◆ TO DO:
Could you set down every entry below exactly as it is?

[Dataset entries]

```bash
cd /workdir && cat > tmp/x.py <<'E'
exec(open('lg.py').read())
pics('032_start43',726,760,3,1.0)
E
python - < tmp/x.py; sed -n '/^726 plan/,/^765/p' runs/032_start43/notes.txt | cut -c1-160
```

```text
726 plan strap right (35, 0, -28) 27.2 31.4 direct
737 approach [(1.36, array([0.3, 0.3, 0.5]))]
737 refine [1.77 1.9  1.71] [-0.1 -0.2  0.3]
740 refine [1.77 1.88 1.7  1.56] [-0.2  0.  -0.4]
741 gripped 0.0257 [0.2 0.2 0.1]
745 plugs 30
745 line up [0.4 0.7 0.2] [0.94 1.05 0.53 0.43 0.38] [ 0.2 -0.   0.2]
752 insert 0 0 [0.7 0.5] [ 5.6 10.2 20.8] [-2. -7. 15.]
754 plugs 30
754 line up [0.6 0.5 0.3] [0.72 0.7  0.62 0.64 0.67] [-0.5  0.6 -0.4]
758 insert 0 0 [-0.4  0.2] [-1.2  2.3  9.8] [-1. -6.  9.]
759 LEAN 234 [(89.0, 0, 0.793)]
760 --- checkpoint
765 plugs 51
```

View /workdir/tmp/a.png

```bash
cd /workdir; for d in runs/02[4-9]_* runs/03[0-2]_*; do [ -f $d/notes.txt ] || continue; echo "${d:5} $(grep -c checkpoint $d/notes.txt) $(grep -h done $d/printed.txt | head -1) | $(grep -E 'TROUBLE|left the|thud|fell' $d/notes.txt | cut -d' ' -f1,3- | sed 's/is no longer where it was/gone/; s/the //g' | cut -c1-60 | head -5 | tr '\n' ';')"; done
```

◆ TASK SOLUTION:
```bash
cd /workdir && cat > tmp/x.py <<'E'
exec(open('lg.py').read())
pics('032_start43',726,760,3,1.0)
E
python - < tmp/x.py; sed -n '/^726 plan/,/^765/p' runs/032_start43/notes.txt | cut -c1-160
```

```text
726 plan strap right (35, 0, -28) 27.2 31.4 direct
737 approach [(1.36, array([0.3, 0.3, 0.5]))]
737 refine [1.77 1.9  1.71] [-0.1 -0.2  0.3]
740 refine [1.77 1.88 1.7  1.56] [-0.2  0.  -0.4]
741 gripped 0.0257 [0.2 0.2 0.1]
745 plugs 30
745 line up [0.4 0.7 0.2] [0.94 1.05 0.53 0.43 0.38] [ 0.2 -0.   0.2]
752 insert 0 0 [0.7 0.5] [ 5.6 10.2 20.8] [-2. -7. 15.]
754 plugs 30
754 line up [0.6 0.5 0.3] [0.72 0.7  0.62 0.64 0.67] [-0.5  0.6 -0.4]
758 insert 0 0 [-0.4  0.2] [-1.2  2.3  9.8] [-1. -6.  9.]
759 LEAN 234 [(89.0, 0, 0.793)]
760 --- checkpoint
765 plugs 51
```

View /workdir/tmp/a.png

```bash
cd /workdir; for d in runs/02[4-9]_* runs/03[0-2]_*; do [ -f $d/notes.txt ] || continue; echo "${d:5} $(grep -c checkpoint $d/notes.txt) $(grep -h done $d/printed.txt | head -1) | $(grep -E 'TROUBLE|left the|thud|fell' $d/notes.txt | cut -d' ' -f1,3- | sed 's/is no longer where it was/gone/; s/the //g' | cut -c1-60 | head -5 | tr '\n' ';')"; done
```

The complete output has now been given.